Pumps set up, Meghalaya mine dewatering from today

Divers from the navy and the NDRF want the water level to go down to about 100 feet in order to resume rescue operation
A pump being lowered into the mine in East Jaintia Hills
A pump being lowered into the mine in East Jaintia Hills
The Telegraph picture

Andrew W. Lyngdoh   |   Shillong   |   Published 04.01.19, 06:54 PM

The much-awaited dewatering of the coal mine where 15 miners have been trapped since December 13 last year is likely to begin on Saturday.

On Friday evening, personnel from the Pune-based Kirloskar Brothers Limited were able to insert two water pumps inside the mine, official spokesperson R. Susngi said from the site. The firm had sent its team to Thailand last year to help in the rescue of 13 persons from a cave.

Coal India Limited personnel also inserted a pump in an old mine located near the main shaft, Susngi said. With these high-power pumps being inserted, the operation to dewater the main shaft and the old mine is likely to commence from Saturday, he said.

“Navy divers will determine the water level in the main shaft after the dewatering process by Kirloskar Brothers Limited,” Susngi said.

Till 5pm on Friday, personnel from the Odisha fire and disaster management services had pumped out 9,00,000 litres of water from another old shaft with two pumps, leading to decrease in its water level by 3.5 feet.

In the morning, the personnel had reported that this second old shaft, from where water was pumped out on Thursday, had regained the same level, Susngi said.

Around 164 personnel from the navy, National Disaster Response Force (NDRF), State Disaster Response Force (SDRF), Odisha fire and disaster management services, Coal India Limited and Kirloskar Brothers Limited are involved in the operations at Ksan.

Officials of East Jaintia Hills district administration and state police are also camping at the site.

High water level has been hindering search and rescue operations in the coal mine. It is nearly 355 feet deep, of which more than 150 feet is under water.

Lakhs of litres of water have been pumped out of the main shaft and adjoining shafts since the accident was reported but the water level has not been receding.

Rescuers are hoping that the high-power submersible pumps, which can take out at least 500 gallons of water per minute, will help bring down the water level drastically. This will enable divers to go deeper into the mine to conduct search and rescue operations.

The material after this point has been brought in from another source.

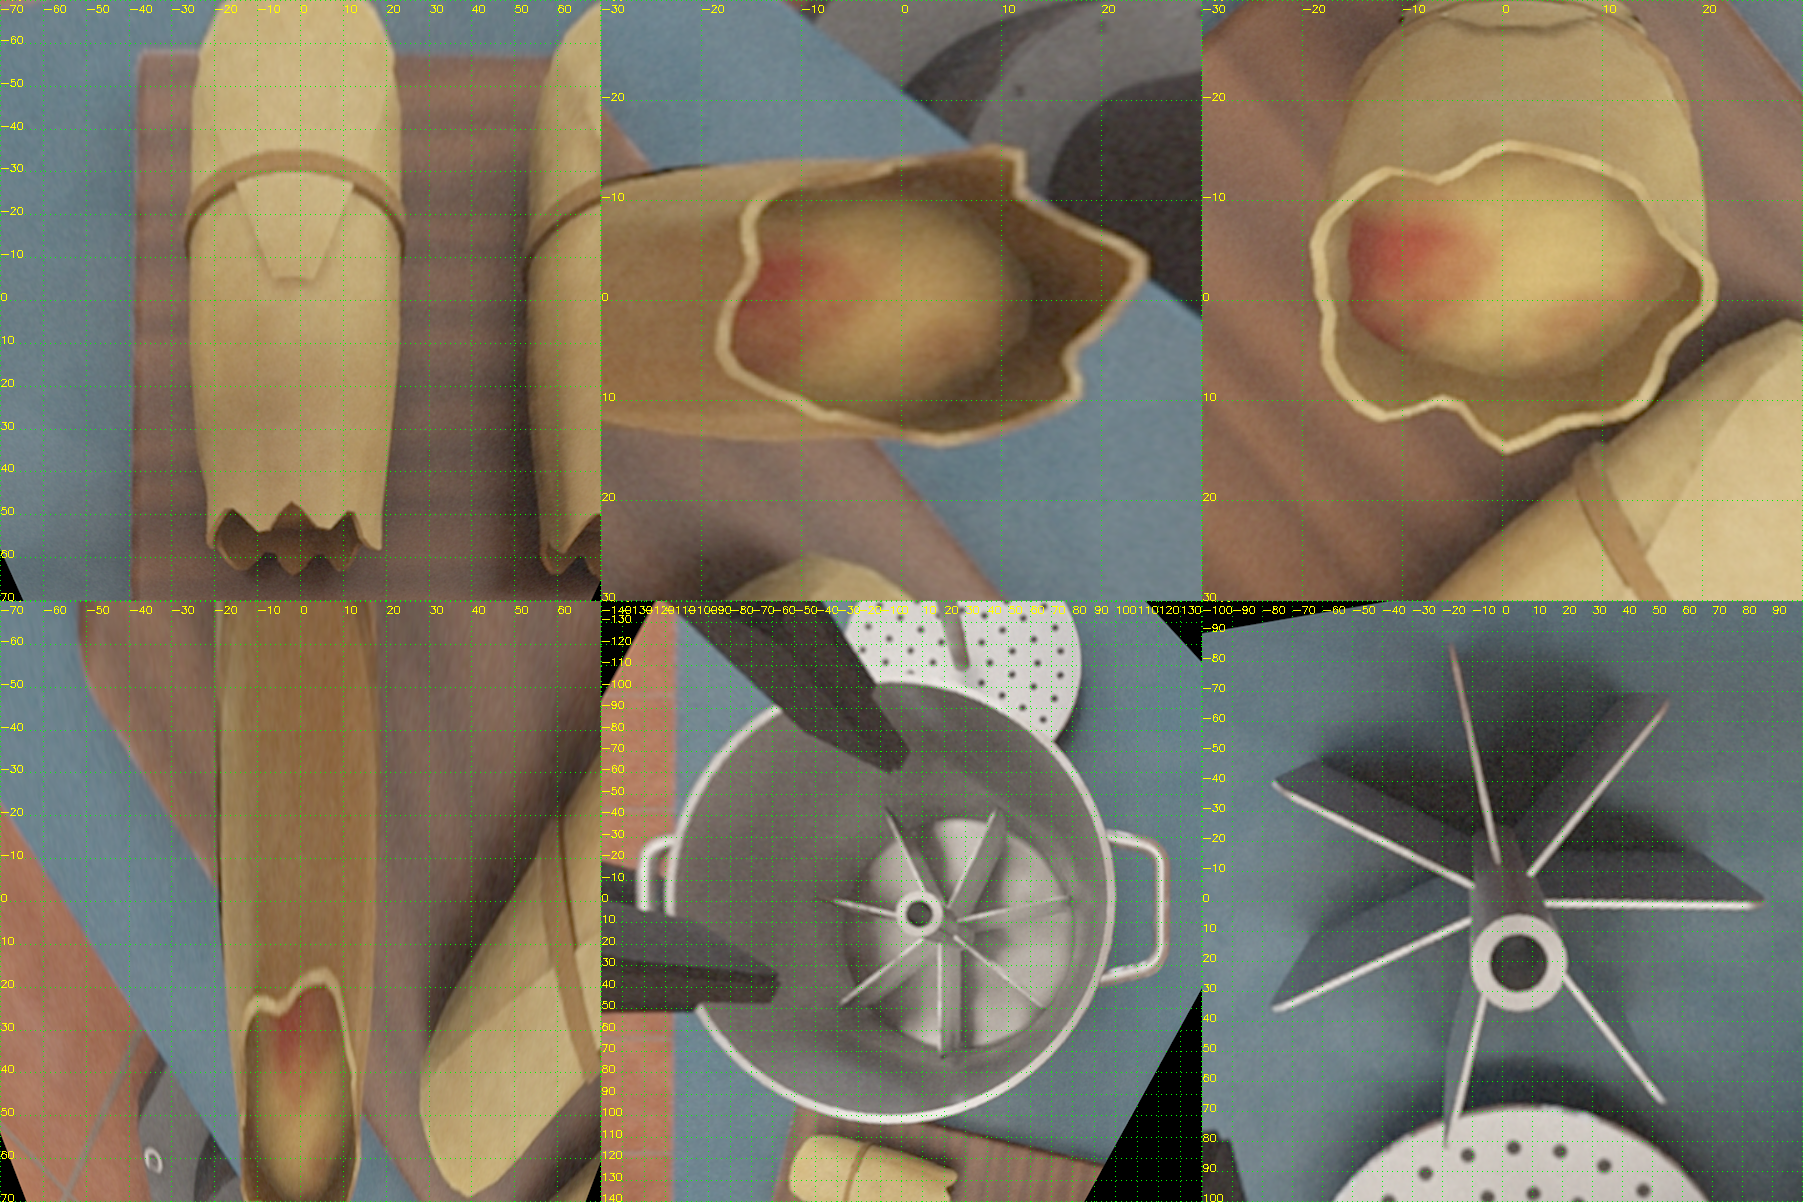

Divers from the navy and the NDRF want the water level in the main shaft to go down to about 100 feet in order to resume rescue operation, an official of the diving operations team said.

Earlier, an underwater remotely operated vehicle, used by navy divers, had detected some wooden structures, a rat-hole tunnel and coal inside the mine. However, there were no reports of the vehicle detecting humans.